2. The heat spreader of claim 1 , wherein each of the plurality of domes is defined by a curved profile.
3. The heat spreader of claim 1 , wherein the plurality domes is defined by a first dome, a second dome and a third dome.
4. The heat spreader of claim 1 , wherein the plurality of domes each extend upwardly relative to the bottom surface of the heat spreader, such that each dome forms a cavity within the heat spreader.
5. The heat spreader of claim 1 , wherein the plurality of domes each extend downwardly relative to the bottom surface of the heat spreader.
6. The heat spreader of claim 1 , wherein the radius of each of the plurality of domes is between approximately 5 mm and 15 mm.
7. The heat spreader of claim 1 , wherein the depth of each of the plurality of domes is between approximately 0.005 mm and 0.03 mm.
8. The heat spreader of claim 1 , wherein the heat spreader is defined by a generally rectangular shape defined by at least four sides.
9. The heat spreader of claim 8 , wherein the heat spreader includes an outer periphery that extends along each of the four sides of the heat spreader.
10. The heat spreader of claim 9 , wherein the outer periphery is at least partially vertically offset from the bottom surface of the heat spreader.
11. The heat spreader of claim 1 , wherein the heat spreader is composed of copper.
12. A heat spreader, comprising:
a top surface opposite a bottom surface;
a first cavity within and extending upwardly from the bottom surface, the first cavity defined by a lateral radius and a depth;
a second cavity within and extending upwardly from the bottom surface and positioned adjacent the first cavity, the second cavity defined by a lateral radius and a depth;
a third cavity within and extending upwardly from the bottom surface and positioned adjacent the second cavity, the third cavity defined by a lateral radius and a depth;
wherein the first, second and third cavities are defined by a generally domed profile.
13. The heat spreader of claim 12 , wherein the lateral radius of the first cavity, second cavity, and third cavity is between approximately 5 mm and 15 mm.
14. The heat spreader of claim 12 , wherein the depth of each first, second and third cavity is between approximately 0.005 mm and 0.05 mm.
15. A method of forming a heat spreader, the method comprising:
stamping a central surface of a sheet of material with a die and a press of a stamping system to transfer material outward from a central surface;
constrained the material of a top surface of the sheet of material in a substantially constant geometry; and
during the step of constraining, stamping a plurality of domes into a bottom surface of the sheet of material with a second die and a second press of a second stamping system to create a heat spreader.
16. The method of claim 15 , wherein the die of the second stamping system includes a plurality of protrusions extending from a top surface of the die.

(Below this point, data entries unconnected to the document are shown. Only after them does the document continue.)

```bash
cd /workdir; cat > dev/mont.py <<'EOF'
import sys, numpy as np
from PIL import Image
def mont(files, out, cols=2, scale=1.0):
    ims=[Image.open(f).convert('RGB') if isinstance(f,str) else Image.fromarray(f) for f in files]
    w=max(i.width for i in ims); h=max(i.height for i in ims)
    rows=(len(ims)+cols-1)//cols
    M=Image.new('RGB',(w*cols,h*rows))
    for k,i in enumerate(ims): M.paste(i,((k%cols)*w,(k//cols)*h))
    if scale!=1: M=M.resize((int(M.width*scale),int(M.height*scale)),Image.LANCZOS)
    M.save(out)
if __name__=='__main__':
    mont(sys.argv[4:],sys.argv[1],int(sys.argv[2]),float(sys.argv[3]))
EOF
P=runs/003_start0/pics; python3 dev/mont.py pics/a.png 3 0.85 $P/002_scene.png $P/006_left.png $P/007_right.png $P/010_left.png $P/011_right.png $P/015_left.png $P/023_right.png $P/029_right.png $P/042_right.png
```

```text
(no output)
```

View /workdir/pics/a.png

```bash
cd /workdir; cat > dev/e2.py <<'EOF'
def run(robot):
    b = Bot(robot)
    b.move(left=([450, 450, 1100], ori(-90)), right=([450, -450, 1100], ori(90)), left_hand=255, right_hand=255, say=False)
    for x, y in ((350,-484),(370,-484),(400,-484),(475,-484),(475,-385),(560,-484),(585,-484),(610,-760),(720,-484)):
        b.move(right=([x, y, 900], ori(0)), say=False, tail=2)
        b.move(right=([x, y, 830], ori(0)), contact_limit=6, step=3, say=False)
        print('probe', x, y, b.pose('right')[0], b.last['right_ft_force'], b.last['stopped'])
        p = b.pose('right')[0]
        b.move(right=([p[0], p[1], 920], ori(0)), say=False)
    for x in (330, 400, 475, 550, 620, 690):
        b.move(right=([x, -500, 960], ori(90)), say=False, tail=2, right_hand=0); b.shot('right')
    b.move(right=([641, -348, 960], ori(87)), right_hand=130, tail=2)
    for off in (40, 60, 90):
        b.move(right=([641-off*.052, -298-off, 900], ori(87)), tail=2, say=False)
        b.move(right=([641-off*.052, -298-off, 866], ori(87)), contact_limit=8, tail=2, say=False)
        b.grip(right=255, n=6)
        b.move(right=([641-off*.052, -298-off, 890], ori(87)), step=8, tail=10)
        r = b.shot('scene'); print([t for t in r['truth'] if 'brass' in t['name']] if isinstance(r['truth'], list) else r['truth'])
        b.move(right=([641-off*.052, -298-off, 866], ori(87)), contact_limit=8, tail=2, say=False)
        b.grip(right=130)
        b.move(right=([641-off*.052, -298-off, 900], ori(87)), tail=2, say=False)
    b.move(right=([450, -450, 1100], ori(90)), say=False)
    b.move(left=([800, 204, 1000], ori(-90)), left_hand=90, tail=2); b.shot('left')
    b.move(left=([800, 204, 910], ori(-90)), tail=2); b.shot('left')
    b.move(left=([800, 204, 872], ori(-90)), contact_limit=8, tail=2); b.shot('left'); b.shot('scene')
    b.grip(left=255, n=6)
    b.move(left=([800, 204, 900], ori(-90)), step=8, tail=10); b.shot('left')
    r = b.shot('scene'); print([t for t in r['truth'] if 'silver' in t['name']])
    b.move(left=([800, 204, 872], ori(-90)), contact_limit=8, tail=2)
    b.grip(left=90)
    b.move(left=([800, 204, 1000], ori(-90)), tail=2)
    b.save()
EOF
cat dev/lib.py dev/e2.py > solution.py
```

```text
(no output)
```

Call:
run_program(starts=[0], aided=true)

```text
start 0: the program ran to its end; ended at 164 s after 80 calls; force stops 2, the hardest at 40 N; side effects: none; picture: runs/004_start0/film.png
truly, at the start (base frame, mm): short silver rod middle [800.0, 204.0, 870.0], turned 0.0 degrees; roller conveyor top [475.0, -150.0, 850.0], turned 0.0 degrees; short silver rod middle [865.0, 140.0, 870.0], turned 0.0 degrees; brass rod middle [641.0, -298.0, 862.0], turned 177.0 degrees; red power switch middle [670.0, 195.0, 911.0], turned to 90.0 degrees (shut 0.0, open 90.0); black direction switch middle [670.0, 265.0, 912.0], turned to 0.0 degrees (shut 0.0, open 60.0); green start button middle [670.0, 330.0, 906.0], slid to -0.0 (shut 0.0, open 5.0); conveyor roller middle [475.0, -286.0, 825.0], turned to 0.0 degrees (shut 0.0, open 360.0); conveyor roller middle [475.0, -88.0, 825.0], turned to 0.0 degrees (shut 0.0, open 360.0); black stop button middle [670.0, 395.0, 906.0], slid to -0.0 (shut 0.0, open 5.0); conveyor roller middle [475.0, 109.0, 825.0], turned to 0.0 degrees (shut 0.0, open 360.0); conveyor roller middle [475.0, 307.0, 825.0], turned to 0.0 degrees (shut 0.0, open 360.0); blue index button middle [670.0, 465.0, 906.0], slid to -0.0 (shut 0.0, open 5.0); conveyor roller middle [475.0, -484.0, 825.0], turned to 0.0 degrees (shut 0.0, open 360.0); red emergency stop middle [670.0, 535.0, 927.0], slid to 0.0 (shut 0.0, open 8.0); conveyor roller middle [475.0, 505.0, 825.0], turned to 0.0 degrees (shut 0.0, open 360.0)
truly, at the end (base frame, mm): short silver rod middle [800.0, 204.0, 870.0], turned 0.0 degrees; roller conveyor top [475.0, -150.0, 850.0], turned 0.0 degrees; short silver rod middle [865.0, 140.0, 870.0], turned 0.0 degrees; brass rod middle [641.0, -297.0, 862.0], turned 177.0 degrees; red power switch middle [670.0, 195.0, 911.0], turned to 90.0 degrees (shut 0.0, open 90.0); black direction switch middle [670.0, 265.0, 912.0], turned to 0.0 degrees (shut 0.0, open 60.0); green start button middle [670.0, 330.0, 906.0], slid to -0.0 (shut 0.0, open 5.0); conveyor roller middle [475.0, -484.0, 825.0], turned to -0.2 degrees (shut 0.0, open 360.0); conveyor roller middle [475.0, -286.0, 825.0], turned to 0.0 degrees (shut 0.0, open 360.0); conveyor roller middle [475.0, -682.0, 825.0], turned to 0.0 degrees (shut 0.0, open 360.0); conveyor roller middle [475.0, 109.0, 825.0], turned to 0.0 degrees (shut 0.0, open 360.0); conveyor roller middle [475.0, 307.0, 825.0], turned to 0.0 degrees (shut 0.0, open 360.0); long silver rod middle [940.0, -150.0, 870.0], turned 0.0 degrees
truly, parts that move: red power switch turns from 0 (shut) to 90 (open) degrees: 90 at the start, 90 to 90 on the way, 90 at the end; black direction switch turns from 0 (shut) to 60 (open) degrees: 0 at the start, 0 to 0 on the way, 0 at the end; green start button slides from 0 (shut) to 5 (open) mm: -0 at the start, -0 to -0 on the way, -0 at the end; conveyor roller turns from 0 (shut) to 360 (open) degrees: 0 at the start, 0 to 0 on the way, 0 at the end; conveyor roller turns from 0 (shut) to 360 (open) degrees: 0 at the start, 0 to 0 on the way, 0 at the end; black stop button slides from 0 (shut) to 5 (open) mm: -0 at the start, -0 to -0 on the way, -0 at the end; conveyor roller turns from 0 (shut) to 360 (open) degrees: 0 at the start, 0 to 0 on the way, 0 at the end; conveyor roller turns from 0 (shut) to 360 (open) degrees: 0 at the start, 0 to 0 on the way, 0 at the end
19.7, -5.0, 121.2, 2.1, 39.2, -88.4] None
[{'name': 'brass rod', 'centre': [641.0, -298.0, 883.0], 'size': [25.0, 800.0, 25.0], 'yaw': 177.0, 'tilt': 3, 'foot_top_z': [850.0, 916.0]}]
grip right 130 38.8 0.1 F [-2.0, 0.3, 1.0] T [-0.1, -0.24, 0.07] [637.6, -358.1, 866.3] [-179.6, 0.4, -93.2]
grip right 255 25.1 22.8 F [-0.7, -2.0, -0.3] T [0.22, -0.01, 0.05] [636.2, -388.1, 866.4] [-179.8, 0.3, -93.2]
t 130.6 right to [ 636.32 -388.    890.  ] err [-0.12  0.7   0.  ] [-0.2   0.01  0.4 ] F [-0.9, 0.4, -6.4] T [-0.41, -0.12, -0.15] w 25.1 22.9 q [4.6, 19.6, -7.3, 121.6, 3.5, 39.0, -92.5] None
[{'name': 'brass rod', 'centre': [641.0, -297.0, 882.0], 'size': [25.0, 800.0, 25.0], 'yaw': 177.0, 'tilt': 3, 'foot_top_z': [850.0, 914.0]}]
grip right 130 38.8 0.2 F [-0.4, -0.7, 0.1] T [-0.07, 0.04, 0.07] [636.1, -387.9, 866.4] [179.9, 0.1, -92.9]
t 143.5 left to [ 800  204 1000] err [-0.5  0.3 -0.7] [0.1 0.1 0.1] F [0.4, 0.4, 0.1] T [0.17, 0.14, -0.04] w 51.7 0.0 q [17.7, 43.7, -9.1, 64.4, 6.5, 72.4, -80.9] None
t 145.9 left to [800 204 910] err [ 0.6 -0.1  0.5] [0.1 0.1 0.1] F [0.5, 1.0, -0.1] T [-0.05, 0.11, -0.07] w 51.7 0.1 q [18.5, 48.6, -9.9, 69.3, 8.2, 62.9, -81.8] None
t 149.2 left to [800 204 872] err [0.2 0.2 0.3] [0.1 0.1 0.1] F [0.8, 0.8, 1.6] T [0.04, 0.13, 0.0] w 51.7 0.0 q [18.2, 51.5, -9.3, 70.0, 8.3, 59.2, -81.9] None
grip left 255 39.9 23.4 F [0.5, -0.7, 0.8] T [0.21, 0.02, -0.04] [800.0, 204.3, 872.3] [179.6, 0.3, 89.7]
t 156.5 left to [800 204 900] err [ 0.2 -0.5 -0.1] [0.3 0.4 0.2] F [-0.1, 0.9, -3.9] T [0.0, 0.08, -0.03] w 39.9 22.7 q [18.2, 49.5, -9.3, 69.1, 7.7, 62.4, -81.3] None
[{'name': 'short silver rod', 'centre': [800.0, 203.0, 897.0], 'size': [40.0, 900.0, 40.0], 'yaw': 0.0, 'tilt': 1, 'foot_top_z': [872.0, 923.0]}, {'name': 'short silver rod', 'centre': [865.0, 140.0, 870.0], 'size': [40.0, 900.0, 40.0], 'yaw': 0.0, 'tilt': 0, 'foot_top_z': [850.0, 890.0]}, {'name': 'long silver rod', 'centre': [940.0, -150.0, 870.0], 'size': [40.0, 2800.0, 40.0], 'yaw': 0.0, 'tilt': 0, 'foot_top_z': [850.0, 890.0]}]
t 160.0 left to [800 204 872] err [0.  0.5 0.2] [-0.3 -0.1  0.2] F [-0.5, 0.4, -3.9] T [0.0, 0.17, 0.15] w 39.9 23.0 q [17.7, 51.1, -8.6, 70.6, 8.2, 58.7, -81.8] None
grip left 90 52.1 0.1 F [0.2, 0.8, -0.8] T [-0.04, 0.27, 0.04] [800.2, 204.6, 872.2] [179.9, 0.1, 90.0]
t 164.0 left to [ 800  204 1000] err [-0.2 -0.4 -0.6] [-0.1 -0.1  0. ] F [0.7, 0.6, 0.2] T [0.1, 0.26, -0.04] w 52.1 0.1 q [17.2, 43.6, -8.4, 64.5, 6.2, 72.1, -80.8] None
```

17. The method of claim 15 , wherein during the step of stamping the plurality of domes into the sheet of metal to form the heat spreader, material flows laterally outward to form an outer periphery of the heat spreader.
18. The method of claim 15 , wherein the plurality of domes includes at least three domes and the plurality of protrusions of the die includes at least three protrusions.
19. The method of claim 15 , wherein the plurality of domes extend inwardly relative to the bottom surface of the heat spreader, such that the plurality of domes define a plurality of cavities.
20. The method of claim 15 , wherein the plurality of domes extend downwardly relative to the bottom surface of the heat spreader.
Priority Applications (2)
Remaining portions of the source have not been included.